El Archivo

Ninfas del lago

Fecha de publicación: marzo 26, 2017

En 1953, cuando fue inaugurado el Hotel del Lago, en Maracaibo, la ciudad estaba servida por muy pocos alojamientos comerciales; de hecho, el nuevo y lujoso edificio vino a desplazar al Hotel Victoria, modesto hostal del centro, con 34 habitaciones, que en su momento albergó a Pedro Vargas y a Alfredo Sadel, y al Hotel Granada, en la carretera Unión, donde se habían hospedado Carlos Gardel, días antes de volar a su última cita en Medellín, y Rómulo Gallegos, cuando fue al Zulia a hacer la investigación para escribir “Sobre la misma tierra”.

Eran hotelitos amables, pero ya se habían quedado pequeños para la demanda de la capital zuliana, finalmente cabeza de un polo petrolero. Y era la época del general Marcos Pérez Jiménez, quien se había propuesto desarrollar el turismo en Venezuela y adelantaba la construcción de hermosos hoteles en enclaves con tal posibilidad, como el Tamanaco, en Caracas; el Miranda, en Coro; el Tama, en San Cristóbal; el Cumanogoto, en Cumaná y en Maracaibo, uno que mirara al estuario por donde pasan con toda parsimonia los buques que cargan y descargan petróleo.

Fue así como el 14 de agosto de 1953, en terrenos de la compañía Constructora Moderna, en la avenida costanera El Milagro, propiedad de los hermanos Manuel y Samuel Belloso Nava, se inauguró el Hotel del Lago Inter-Continental, construido por iniciativa de la Cámara de Comercio de Maracaibo y de su fundador y primer presidente, Mario Belloso Villasmil.

No solo era el primer hotel cinco estrellas del occidente del país sino la primera edificación con aire acondicionado de Maracaibo. Naturalmente, su apertura fue un acontecimiento. El honor de cortar la cinta correspondió al empresario Mario Belloso, pionero del empresariado farmacéutico del Zulia, pasaría a la historia doblemente, por este relevante aporte a la región y por ser el esposo de la poeta Mercedes Bermúdez de Belloso. Monseñor Rincón Bonilla bendijo el lugar en presencia del gobernador del Zulia, coronel Néstor Prato y del presidente del Concejo Municipal, Jorge Villasmil Barrios, quienes esa noche compartieron con lo más granado de la sociedad zuliana.

El hotel iniciaba sus actividades con 129 habitaciones disponibles —de las 150 que contemplaba la construcción—, bajo la administración de una subsidiaria de Pan Am, la cadena hotelera Inter-Continental.
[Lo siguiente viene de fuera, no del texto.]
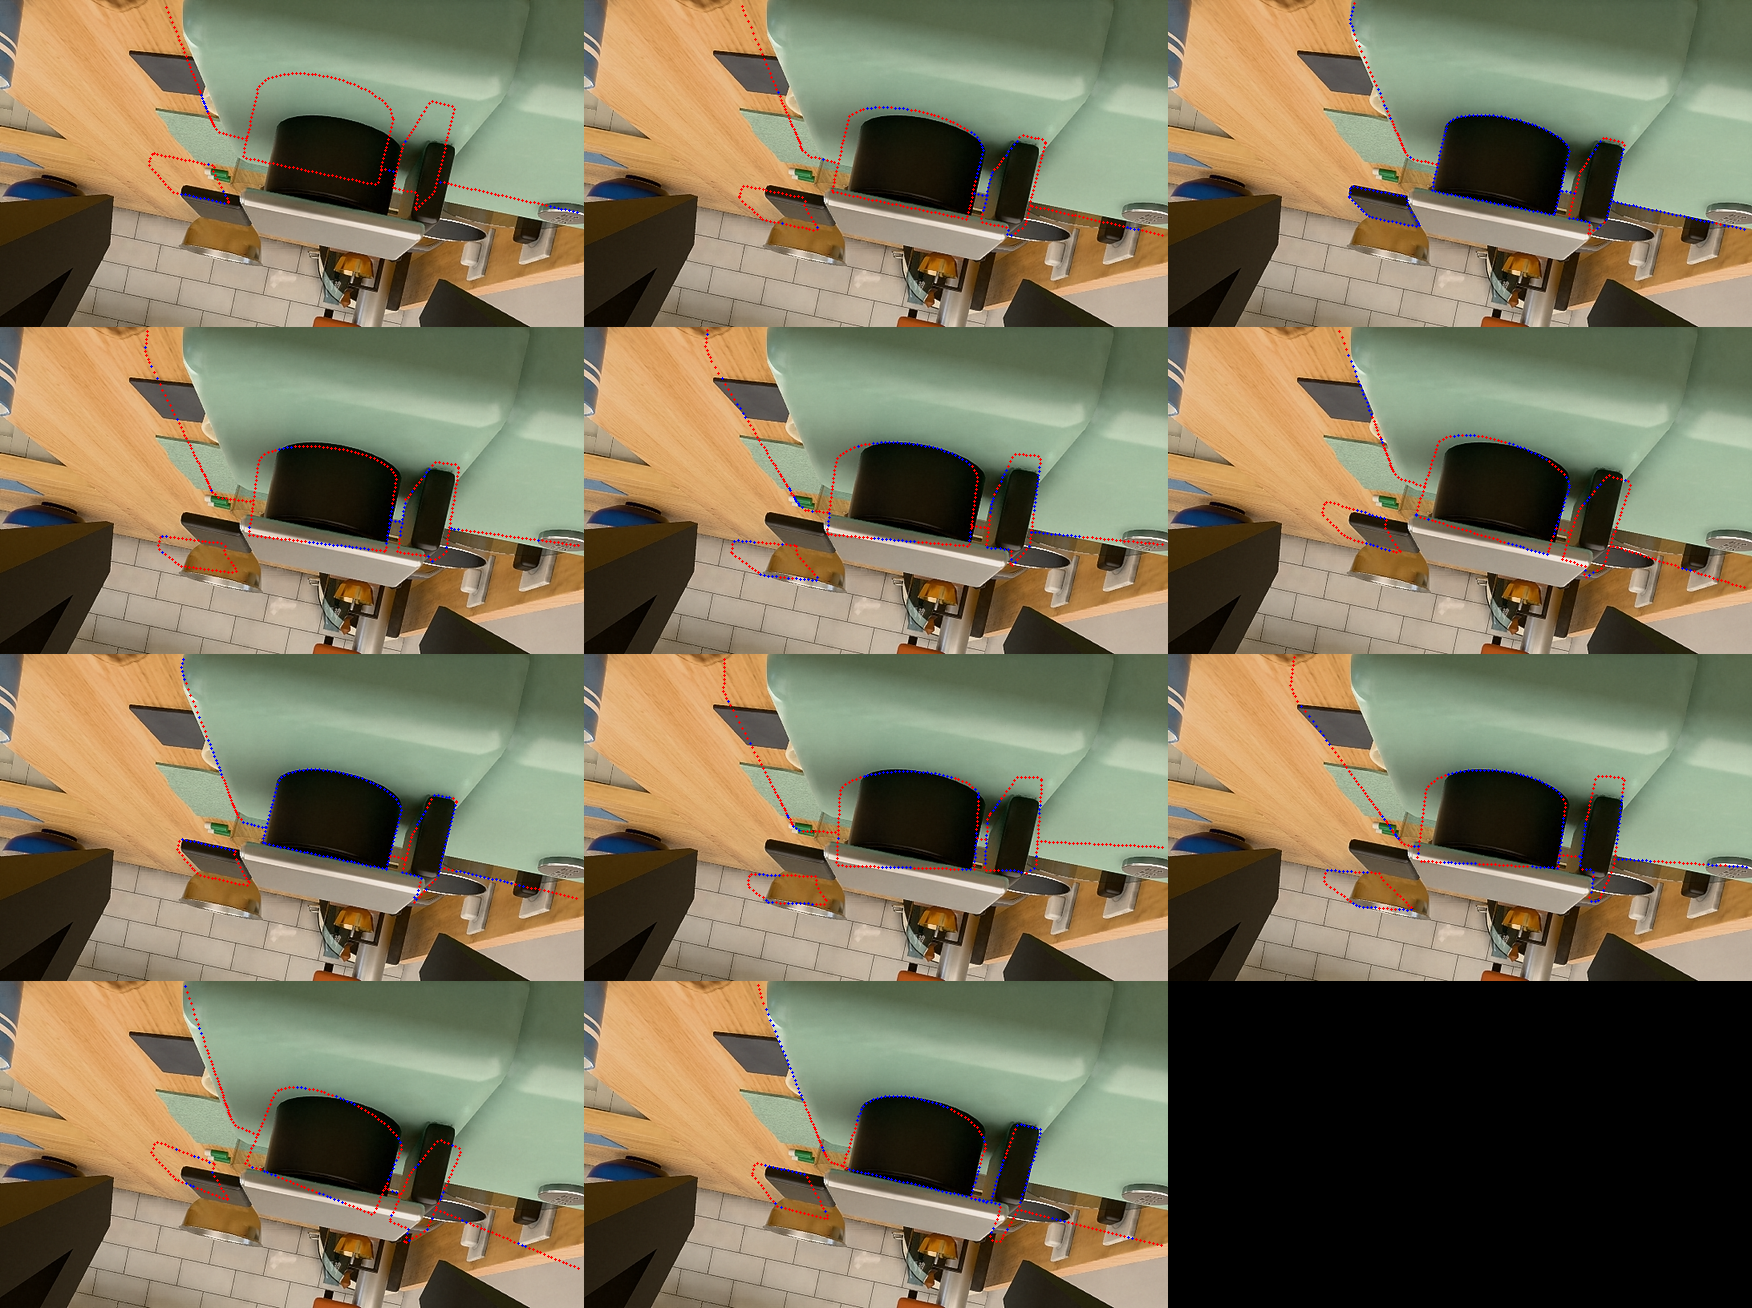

Prueba de la demanda que había venido a satisfacer es que, tal como recuerda el Diccionario General del Zulia, “desde el primer momento tuvo un promedio muy alto de ocupación y en los primeros 12 meses hospedó 49.832 personas”.

Esa gran noche de la inauguración, se sirvió una cena en la terraza La Explanada. Y a medianoche comenzó, por fin, el espectáculo del que hablaba la ciudad con gran expectativa: un show acuático estelarizado por piezas de ballet interpretadas por sirena. No sabemos cómo lucían esas nereidas, pero probablemente eran muy parecidas a estas modelos de las fotografías de Eduardo S. Añez hijo, que atesora el Archivo Fotografía Urbana.

Contundentes mestizas, repletas de curvas por todas partes. Orgullosas, por cierto, de ellas. No solo son prueba palmaria de la salud y de la regularidad de las menstruaciones, sino símbolo de la abundancia del Zulia. Son la encarnación vital, real, de las fantasías del pintor Centeno Vallenilla. En el año 53, ya el bikini había sido inventado por el ingeniero Louis Réard, quien propuso el explosivo bañador de dos piezas en 1946; y, de hecho, la actriz francesa Brigitte Bardot ya lo había usado, en las playas de Saint Tropez y Cannes, antes de aparecer luciendo uno en la película Y Dios creó a la mujer, en 1957. Pero estas mujeronas, muy probablemente empleadas de la industria petrolera, no son tan atrevidas. Para ellas es suficientemente audaz mostrar esa superproducción de muslos. Pero el ombligo es otra cosa. Había llegado la modernidad a las tierras que habían encandilado a Alonso de Ojeda hasta el punto de confundirlas con una Venecia, pero pequeña. Ahora había llegado la grandeza y había que hacerle honores sacando al sol las redondeces, pero eso sí, bien tapadas las verijas, que es como se les dice en el Zulia a las ingles.